In the past 30 years, many accepted practices have changed. What people considered normal and safe back then — transporting your newborn in the front-seat, having a latchkey kid at age 6, and letting them explore the woods with no parental guidance — is pretty much grounds for arrest these days. But, in that simpler time they call the ’80s, there were some great ideas that I’m thinkin’ we should totally revive — the way Disney Channel stars have brought back overly-sequined attire, off-the-shoulder shirts, and leopard print day-glow leggings!
Thanks, Shake It Up, I can barely look at my daughter without retinal strain!
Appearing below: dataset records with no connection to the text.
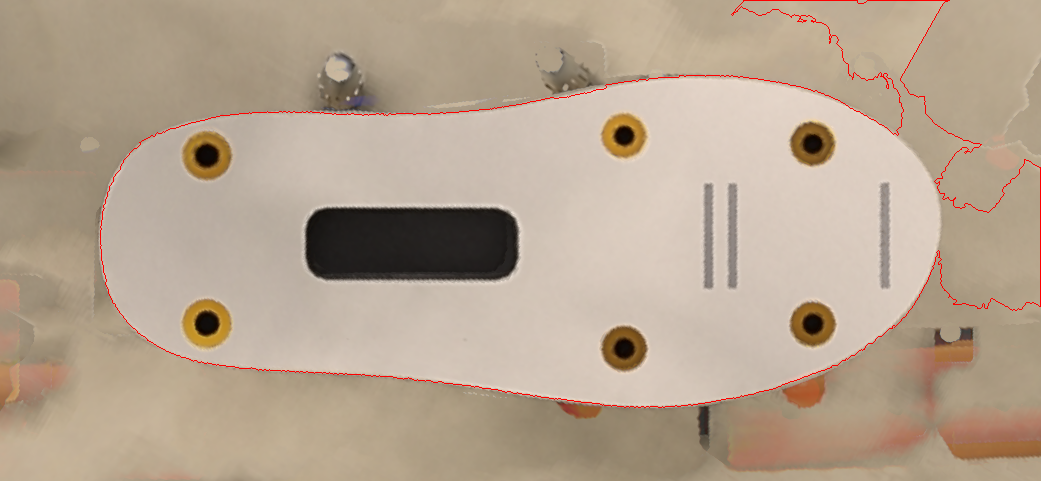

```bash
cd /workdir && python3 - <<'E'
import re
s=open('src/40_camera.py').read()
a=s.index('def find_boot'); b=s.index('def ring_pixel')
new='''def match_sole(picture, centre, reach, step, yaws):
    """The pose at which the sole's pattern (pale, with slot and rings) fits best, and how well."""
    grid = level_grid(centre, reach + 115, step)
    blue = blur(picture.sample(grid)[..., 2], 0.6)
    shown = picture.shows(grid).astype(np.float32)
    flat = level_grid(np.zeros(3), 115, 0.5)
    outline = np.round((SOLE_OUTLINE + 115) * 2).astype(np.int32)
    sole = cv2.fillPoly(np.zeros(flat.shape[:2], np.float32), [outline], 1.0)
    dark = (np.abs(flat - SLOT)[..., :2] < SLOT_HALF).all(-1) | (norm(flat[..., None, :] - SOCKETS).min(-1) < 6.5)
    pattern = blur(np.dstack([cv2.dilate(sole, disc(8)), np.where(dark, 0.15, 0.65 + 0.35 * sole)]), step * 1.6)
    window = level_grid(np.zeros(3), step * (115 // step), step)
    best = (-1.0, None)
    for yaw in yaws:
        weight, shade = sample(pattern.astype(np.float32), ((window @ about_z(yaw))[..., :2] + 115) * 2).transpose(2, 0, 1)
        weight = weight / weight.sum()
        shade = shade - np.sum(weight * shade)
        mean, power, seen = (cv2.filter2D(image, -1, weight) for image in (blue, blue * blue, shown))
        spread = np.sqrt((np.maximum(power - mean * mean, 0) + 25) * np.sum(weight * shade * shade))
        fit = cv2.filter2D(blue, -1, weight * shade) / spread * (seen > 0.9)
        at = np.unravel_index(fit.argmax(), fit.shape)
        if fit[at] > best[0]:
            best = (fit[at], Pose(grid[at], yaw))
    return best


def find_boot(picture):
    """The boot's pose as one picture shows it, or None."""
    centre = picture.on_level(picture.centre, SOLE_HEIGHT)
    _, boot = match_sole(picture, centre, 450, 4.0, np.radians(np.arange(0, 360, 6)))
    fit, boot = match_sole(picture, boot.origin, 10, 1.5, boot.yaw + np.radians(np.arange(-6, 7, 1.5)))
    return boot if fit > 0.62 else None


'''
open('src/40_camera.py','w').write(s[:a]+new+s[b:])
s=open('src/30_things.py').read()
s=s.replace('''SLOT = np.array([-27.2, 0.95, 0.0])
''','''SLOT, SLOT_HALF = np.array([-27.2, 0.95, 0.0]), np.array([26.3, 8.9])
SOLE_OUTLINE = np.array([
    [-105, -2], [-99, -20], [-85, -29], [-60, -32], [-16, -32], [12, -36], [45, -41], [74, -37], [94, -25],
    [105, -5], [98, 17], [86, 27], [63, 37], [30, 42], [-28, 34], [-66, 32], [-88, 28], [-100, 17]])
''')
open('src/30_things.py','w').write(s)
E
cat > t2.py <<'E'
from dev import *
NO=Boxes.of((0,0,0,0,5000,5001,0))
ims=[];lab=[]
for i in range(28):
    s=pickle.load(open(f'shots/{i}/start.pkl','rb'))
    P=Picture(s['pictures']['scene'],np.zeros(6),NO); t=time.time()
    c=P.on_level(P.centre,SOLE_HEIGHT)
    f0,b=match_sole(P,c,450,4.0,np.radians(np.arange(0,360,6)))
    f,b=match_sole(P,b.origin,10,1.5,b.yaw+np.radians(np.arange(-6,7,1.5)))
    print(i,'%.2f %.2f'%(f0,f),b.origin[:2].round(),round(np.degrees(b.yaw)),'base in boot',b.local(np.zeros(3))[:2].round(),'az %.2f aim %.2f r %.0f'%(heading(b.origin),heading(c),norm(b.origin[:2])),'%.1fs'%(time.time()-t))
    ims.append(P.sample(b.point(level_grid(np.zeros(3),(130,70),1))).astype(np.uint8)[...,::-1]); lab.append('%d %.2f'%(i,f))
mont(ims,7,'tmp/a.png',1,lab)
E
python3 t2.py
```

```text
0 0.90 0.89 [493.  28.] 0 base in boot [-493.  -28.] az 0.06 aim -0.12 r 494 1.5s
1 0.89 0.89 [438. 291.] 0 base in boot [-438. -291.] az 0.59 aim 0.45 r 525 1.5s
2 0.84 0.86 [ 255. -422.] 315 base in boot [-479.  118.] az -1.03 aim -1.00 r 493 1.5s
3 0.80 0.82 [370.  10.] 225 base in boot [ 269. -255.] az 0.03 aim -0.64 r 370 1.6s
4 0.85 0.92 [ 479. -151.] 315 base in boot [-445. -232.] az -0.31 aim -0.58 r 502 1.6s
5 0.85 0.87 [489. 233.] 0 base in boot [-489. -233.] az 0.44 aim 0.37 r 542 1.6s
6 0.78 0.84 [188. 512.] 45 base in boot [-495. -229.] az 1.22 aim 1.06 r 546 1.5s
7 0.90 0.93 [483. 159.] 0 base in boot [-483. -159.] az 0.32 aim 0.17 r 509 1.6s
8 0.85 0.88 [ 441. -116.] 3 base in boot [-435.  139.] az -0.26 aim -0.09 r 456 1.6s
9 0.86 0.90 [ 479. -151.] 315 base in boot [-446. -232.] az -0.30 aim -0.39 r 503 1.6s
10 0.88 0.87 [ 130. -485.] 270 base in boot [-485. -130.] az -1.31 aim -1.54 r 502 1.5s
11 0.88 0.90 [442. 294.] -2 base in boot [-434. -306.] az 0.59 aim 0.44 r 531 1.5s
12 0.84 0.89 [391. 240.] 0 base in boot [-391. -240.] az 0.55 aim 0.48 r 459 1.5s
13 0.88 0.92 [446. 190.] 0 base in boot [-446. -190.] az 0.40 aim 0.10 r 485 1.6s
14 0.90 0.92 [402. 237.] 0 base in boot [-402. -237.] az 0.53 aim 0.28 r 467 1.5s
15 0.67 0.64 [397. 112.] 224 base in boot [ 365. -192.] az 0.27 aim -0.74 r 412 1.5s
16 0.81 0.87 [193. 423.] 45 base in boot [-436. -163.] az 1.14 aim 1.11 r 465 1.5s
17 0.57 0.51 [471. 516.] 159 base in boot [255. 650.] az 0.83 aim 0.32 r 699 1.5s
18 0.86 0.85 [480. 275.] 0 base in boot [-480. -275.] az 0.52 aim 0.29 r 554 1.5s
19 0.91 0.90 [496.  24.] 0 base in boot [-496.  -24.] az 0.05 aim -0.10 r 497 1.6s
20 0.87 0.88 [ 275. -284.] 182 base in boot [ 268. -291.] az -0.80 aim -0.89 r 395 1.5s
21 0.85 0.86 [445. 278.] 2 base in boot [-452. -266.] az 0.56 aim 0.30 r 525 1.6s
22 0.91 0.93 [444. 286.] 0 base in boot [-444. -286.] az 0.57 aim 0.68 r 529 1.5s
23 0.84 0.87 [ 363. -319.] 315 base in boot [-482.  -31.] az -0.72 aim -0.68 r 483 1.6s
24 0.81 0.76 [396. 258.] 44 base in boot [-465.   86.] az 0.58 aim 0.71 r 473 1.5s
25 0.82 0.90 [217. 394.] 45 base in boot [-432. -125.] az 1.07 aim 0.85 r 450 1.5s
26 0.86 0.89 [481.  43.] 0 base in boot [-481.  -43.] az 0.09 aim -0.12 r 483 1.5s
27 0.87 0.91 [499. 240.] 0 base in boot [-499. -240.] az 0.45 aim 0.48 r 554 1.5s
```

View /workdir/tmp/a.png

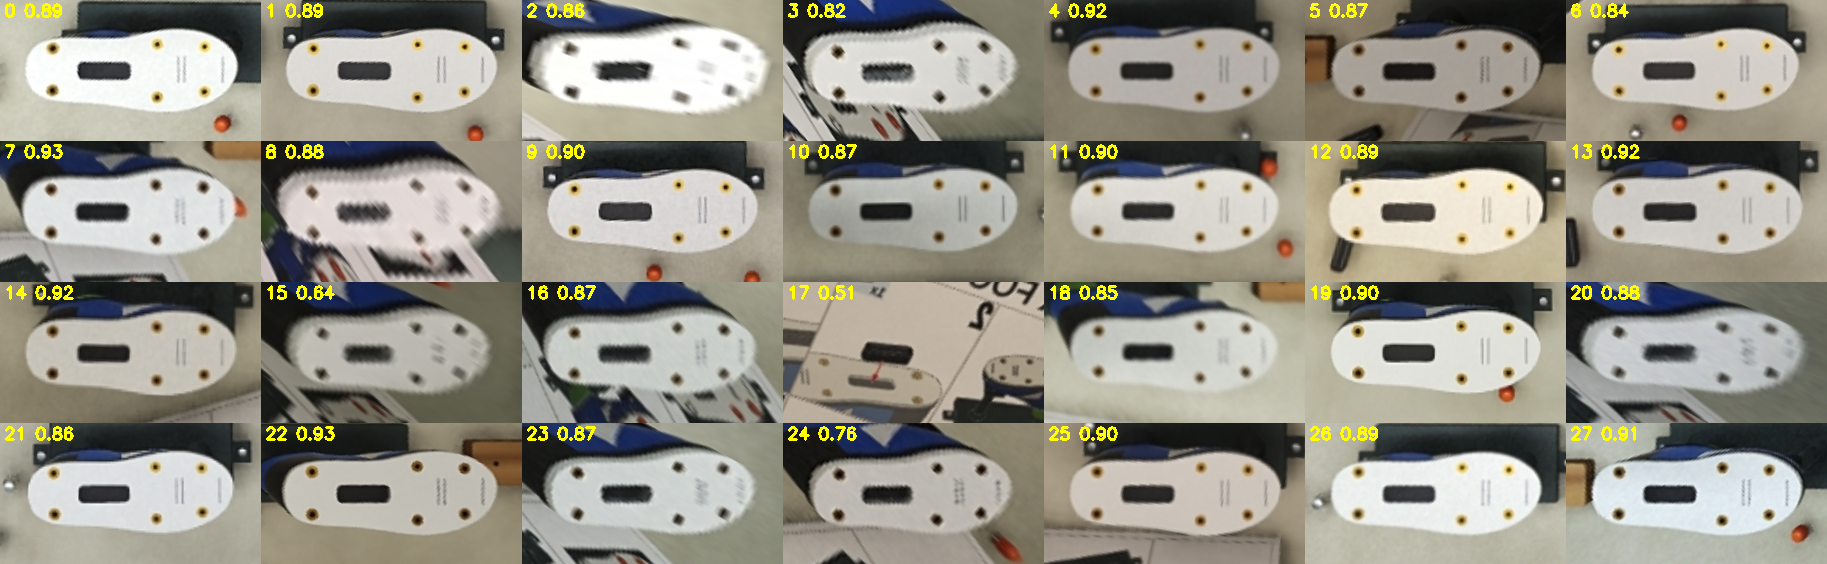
In honor of the passing of Memorial Day, I’d like to start with re-instituting “adult swim” (not the one on Cartoon network). No, I’m talking about that 15 minute span when anyone who wasn’t shaving yet, had to evacuate the water and allow the older generation to have a civilized dip? AKA the worst part about going to the pool when you were a kid.
Now, as an adult, I realize it was probably the best part of every parent’s day. They got a quarter hour (every hour) in a splash-less, Marco Polo free environment, to float on those un-recyclable Styrofoam chairs (remember those?), and talk about Reganomics (remember that?) or how amazingly wrinkle free polyester is — all while smoking a cigarette without worrying a hyper child would snuff it out.
Of course, nowadays we’d be on “Aqua Loungers” made with recyclable (yet toxic) PVC vinyl, and purchased from Frontgate or Brookstone for 200 bucks a pop. We’d be debating over whether the Jodi Arias trial was real or just a ploy for ratings and who would best play Hilary Clinton: Reese Witherspoon, Scarlet Johansson, Amanda Seyfried or Jessica Chastain? There wouldn’t be a cigarette in sight, but we’d be enjoying iced lattes (possibly intravenously) that we purchased from the satellite Starbucks by the snack bar.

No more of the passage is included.